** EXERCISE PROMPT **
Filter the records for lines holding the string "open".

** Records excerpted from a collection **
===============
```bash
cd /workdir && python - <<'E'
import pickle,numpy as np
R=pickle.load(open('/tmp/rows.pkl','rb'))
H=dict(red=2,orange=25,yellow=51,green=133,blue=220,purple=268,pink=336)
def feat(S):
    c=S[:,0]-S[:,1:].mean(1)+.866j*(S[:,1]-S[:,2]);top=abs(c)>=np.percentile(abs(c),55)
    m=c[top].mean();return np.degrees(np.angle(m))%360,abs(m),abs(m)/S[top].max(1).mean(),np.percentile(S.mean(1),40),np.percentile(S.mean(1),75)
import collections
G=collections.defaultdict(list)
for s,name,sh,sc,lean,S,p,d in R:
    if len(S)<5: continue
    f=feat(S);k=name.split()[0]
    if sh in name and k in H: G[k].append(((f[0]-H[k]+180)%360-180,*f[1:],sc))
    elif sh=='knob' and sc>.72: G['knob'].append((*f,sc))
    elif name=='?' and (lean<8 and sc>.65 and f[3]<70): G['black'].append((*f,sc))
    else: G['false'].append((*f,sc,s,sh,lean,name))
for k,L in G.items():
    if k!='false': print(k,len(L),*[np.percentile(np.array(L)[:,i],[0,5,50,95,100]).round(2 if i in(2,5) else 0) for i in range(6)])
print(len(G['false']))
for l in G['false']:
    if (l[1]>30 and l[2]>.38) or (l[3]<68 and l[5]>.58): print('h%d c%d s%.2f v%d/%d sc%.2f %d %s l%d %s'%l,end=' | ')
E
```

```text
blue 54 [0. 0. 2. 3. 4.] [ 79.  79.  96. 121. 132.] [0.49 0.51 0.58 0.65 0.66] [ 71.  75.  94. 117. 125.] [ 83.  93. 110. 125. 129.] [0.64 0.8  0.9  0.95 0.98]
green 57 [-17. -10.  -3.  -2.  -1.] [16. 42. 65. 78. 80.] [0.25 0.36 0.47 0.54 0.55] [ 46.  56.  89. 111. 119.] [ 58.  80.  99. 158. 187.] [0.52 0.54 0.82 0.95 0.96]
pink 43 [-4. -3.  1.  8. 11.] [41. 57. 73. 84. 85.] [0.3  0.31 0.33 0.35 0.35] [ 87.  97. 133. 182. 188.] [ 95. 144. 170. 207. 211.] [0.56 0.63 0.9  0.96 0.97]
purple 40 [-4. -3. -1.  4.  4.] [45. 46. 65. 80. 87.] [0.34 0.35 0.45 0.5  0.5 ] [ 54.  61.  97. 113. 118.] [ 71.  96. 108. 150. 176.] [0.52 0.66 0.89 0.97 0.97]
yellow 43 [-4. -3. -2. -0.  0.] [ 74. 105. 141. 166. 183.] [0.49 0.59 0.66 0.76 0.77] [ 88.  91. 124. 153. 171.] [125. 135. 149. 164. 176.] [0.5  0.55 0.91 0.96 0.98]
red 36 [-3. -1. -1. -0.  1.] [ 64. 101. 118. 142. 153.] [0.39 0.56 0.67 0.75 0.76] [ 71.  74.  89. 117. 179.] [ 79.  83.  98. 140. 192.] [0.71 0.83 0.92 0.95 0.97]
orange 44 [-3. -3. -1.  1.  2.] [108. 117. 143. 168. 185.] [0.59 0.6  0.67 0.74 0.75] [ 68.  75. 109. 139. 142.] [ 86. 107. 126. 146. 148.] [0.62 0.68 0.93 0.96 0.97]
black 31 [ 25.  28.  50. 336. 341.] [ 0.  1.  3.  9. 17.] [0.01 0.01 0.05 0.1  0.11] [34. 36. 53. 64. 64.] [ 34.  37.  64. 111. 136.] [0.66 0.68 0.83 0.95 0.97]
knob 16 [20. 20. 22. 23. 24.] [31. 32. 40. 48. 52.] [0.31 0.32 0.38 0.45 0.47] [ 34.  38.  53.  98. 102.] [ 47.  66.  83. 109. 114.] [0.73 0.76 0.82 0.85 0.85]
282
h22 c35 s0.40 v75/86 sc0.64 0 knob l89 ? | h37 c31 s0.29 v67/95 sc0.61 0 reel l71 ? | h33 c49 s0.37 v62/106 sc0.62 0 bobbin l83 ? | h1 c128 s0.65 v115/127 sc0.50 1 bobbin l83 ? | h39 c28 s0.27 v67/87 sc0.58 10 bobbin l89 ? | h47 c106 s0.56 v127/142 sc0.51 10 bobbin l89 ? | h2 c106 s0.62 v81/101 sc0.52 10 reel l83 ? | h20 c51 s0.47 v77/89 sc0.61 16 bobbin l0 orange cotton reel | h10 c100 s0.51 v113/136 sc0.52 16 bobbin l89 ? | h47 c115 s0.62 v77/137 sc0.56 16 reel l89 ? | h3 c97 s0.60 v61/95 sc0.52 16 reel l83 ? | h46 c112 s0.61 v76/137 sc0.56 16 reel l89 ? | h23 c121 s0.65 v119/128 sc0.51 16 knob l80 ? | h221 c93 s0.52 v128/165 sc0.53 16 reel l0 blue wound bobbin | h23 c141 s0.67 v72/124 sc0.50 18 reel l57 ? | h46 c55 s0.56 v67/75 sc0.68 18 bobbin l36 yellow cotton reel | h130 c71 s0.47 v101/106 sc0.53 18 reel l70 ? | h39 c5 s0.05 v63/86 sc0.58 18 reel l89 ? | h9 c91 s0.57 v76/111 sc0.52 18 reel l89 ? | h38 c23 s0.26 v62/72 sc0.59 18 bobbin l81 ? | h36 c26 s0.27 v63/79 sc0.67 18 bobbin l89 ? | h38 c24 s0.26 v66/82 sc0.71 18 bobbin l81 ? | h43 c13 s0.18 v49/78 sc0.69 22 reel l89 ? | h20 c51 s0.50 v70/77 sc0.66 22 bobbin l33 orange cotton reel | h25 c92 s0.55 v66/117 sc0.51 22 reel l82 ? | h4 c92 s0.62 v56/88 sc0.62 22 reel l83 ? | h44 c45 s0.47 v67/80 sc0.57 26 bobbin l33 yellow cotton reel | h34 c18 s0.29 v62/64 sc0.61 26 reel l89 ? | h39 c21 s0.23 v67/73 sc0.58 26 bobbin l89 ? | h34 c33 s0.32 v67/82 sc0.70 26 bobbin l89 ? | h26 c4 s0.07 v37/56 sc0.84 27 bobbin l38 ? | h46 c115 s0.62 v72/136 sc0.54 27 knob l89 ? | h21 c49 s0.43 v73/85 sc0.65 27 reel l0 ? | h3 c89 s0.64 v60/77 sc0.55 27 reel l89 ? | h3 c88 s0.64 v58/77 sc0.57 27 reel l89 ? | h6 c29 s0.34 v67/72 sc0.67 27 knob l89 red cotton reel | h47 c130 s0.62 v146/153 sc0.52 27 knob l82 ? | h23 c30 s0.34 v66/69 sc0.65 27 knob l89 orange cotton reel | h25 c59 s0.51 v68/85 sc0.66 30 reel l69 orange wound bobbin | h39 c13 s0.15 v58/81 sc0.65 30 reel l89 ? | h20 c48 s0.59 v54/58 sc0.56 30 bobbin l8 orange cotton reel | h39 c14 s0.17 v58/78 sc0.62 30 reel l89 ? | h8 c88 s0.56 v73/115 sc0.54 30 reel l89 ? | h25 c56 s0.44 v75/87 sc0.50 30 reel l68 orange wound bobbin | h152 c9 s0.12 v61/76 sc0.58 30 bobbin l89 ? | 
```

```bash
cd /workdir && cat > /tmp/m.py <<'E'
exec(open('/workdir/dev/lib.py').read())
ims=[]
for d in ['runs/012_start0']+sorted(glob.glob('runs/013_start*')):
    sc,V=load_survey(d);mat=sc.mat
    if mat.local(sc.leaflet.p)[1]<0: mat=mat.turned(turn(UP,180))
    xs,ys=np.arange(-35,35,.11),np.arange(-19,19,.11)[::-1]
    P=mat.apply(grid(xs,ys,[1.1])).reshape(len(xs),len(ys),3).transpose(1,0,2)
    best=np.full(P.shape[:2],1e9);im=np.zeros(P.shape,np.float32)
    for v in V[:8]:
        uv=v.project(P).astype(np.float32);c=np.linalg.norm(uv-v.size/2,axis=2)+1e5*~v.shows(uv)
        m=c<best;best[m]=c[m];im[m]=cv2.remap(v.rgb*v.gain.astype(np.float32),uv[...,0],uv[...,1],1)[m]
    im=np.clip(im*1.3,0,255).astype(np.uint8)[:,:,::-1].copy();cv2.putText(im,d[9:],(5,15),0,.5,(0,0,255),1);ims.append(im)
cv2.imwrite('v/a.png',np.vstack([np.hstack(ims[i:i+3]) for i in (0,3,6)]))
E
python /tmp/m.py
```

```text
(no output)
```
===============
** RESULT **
R=pickle.load(open('/tmp/rows.pkl','rb'))
exec(open('/workdir/dev/lib.py').read())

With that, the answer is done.